Sí, los que estamos en primera línea de combate lo estamos, no entendemos por qué no se entiende…o mejor dicho, sí lo entendemos, pero nos negamos a creer que la humanidad, en su conjunto, y especialmente los que tienen el poder real de reaccionar, no lo haga. Muchos estamos entrando en una especie de depresión real, pensando en lo que ya tenemos delante y la gente no ve, no quiere ver y sufrirá en sus carnes…pero claro, somos unos alarmistas.
Los especialistas estamos tan convencidos del cambio, de que los signos de transformación son tan inequívocos, que hemos pasado de murmurar por lo bajo a cruzar la peligrosa línea de la implicación. En una de las listas de especialistas que sigo, me pilla a traspiés la apertura de un curso especializado sobre cómo rebatir punto por punto a los que no creen que haya cambio climático o lo minusvaloran. ¿Es una broma verdad? No. No lo es. Para entender qué está pasando hemos de comprender varias cosas. La primera, hay mucha gente allí arriba (conservative think tanks) que hace casi cuatro décadas que trabaja para desprestigiar todo lo que tenga que ver con el medio ambiente y su defensa, y ahora están muy empeñados en que parezca que no pasa nada, y que, por supuesto, la tecnología acabará salvándonos. Lo segundo es una sociedad muy desapegada, muy inerte porque vive muy bien y, en realidad, sigue un rumbo diario sin grandes problemas reales, sin faltarle de nada, pudiendo encender la luz, encontrar pollo en el súper y sin percibir cambios en el aumento en el nivel del mar “¿De veras ha subido?”. Además, hay tanta información, tantas opiniones… ¿Cuál es la real? Pero la tercera es la más preocupante: nos hemos alejado tanto de la fuente (la naturaleza) que nos permite vivir, que cualquier grito por su parte es fútil…o es lo que a mí me parece. Tenemos una especie de “espacio” entre la producción de bienes y nuestra propia vida que es ahora tan amplio que no sabemos de dónde viene nada, ni nos interesa. Sí, sí, NO nos interesa. Podemos clicar en una causa justa, podemos ver un buen reportaje y asentir en nuestro sofá, podemos aparentar que nos preocupa. Pero la realidad choca con estas débiles buenas intenciones, y las aplasta.

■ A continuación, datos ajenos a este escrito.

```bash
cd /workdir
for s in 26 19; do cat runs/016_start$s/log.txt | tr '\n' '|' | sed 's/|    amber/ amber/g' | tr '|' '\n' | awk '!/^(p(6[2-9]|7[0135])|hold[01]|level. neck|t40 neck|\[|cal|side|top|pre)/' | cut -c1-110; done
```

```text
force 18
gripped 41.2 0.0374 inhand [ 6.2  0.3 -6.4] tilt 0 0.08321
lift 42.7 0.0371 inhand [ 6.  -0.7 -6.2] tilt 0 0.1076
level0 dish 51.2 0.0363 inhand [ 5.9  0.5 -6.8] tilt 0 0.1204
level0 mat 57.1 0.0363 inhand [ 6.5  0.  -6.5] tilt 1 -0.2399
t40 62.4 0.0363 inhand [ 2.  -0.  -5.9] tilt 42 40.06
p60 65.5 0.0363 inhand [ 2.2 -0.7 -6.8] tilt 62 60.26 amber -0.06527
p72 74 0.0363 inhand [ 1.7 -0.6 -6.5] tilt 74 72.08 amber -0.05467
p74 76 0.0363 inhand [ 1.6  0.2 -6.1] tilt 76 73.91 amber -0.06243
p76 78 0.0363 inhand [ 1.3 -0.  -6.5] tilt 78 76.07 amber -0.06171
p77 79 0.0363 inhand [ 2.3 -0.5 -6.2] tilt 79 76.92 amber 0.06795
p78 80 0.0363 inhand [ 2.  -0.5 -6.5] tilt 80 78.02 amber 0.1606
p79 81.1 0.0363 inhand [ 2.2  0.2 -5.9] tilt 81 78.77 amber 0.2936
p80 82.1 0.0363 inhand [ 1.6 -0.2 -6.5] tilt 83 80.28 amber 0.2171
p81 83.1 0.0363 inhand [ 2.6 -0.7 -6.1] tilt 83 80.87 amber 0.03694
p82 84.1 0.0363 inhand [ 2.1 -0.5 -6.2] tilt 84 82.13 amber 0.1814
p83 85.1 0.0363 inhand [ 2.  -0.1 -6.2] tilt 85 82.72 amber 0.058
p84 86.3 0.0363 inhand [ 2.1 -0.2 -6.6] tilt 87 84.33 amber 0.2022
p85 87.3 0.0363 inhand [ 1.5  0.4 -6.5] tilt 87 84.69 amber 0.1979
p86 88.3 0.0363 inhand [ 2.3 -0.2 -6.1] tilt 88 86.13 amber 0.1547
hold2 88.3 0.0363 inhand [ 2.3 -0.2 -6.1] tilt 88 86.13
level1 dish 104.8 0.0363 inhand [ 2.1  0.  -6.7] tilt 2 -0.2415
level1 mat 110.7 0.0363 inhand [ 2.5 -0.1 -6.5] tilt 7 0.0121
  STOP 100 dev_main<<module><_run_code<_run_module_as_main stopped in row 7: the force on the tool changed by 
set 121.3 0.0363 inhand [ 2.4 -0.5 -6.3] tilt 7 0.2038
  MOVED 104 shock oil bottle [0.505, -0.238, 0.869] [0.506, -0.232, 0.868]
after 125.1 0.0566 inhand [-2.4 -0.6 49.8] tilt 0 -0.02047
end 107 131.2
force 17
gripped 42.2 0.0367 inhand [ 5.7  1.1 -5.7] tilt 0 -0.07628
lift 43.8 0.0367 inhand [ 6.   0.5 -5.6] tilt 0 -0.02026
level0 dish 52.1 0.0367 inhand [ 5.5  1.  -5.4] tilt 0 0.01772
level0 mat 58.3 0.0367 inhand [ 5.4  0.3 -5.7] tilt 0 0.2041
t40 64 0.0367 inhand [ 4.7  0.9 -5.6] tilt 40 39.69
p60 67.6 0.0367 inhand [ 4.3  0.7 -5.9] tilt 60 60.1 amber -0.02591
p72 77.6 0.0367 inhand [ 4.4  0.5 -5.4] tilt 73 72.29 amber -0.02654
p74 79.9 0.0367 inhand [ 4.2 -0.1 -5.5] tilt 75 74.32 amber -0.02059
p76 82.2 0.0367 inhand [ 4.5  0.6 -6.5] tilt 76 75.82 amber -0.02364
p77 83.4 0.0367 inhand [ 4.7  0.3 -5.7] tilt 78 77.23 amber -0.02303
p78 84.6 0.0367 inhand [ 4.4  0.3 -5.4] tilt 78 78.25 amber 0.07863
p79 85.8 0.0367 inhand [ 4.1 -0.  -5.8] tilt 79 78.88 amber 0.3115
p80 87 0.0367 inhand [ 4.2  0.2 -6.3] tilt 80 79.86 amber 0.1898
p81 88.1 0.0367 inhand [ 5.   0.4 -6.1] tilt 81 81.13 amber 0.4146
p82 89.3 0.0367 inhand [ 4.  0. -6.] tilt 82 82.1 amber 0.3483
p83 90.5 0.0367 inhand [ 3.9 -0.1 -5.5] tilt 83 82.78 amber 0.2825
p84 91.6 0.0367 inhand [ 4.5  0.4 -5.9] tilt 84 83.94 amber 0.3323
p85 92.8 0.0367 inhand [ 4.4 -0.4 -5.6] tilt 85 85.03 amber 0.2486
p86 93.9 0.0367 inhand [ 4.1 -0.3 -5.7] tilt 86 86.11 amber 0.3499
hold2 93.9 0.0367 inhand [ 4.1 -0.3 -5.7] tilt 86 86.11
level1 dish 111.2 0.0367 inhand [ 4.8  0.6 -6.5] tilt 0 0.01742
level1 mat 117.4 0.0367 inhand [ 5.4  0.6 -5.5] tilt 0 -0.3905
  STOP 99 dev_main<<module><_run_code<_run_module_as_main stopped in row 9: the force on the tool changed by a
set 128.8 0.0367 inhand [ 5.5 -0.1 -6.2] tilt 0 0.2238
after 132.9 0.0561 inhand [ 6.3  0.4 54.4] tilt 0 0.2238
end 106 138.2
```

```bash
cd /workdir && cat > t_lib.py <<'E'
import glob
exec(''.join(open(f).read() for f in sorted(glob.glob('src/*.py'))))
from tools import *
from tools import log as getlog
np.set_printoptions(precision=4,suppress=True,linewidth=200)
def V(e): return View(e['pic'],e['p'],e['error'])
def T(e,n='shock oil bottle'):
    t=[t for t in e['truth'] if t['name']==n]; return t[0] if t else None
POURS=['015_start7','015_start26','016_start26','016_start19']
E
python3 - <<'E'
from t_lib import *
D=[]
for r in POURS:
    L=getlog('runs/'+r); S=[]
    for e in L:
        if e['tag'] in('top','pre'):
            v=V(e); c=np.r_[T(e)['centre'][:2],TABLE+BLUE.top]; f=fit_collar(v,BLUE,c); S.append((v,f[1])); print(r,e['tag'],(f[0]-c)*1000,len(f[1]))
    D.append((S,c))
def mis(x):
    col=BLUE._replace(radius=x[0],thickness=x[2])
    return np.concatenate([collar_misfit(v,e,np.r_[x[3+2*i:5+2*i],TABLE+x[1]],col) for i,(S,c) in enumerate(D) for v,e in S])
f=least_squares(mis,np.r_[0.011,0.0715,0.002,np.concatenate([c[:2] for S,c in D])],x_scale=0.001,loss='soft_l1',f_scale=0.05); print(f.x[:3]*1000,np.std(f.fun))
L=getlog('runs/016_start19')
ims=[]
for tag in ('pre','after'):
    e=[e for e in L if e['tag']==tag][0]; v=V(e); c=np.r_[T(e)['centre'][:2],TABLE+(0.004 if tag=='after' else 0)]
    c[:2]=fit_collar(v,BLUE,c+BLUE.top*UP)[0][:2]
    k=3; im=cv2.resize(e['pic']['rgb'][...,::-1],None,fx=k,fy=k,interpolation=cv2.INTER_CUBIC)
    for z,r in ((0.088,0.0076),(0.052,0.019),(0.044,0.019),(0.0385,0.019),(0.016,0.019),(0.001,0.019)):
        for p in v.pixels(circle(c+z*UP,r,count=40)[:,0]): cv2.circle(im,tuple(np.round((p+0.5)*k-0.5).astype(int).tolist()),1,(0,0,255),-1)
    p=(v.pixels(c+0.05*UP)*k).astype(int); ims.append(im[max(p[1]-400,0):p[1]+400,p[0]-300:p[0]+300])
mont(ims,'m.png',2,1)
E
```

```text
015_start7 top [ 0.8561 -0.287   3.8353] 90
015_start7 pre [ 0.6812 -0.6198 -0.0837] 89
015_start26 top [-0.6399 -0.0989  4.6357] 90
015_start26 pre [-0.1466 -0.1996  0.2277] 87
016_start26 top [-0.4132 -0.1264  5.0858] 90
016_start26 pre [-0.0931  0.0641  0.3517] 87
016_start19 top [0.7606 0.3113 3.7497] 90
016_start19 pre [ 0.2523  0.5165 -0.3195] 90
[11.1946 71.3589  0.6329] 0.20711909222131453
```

Por supuesto, si el problema se da a 12.500 kilómetros, pues creo que todavía nos va a importar menos. Que se pierdan unos 60 kilómetros cúbicos de hielo en los glaciares al año en la Antártida (ese hielo que sí influye en el aumento del nivel del mar y en la capacidad de transportar calor por parte de las corrientes marinas) se ve muy lejano. Esas estimaciones (a la baja, porque los científicos trabajamos siempre con modelos conservadores) de aumentos de temperatura en el aire y en el mar, cambios en las corrientes marinas (cintas transportadoras de calor), intensidad de huracanes o la acidificación ya comprobada de nuestros océanos están atropellándose en nuestra puerta, pidiendo tanda para abofetearnos uno tras otro, o, mejor, todos a la vez. Pero no pasa nada.
El sábado fui a ver con Sandro (9 años), mi hijo, Tomorrowland. Al salir del cine le pregunté “¿Te ha gustado?”. La respuesta fue lacónica “No sé papá…es muy triste”. Lo es. Porque, a pesar del mensaje final, toda la película viene a decir lo mismo: hemos entrado en una era de pesimismo y resignación tal que nos ha convertido en auténticos seres inerciáticos que sólo parecen esperar que pase lo inevitable (que ya está pasando) para autocomplacerse diciendo “si ya lo decía yo…”.
Lo que más rabia y estupor me produce es que tenemos TODAS las herramientas para hacerlo mucho mejor. Pero algún miedo primigenio inculcado por una sociedad que no sabe pensar en el colectivo sino en el individuo nos impide reaccionar.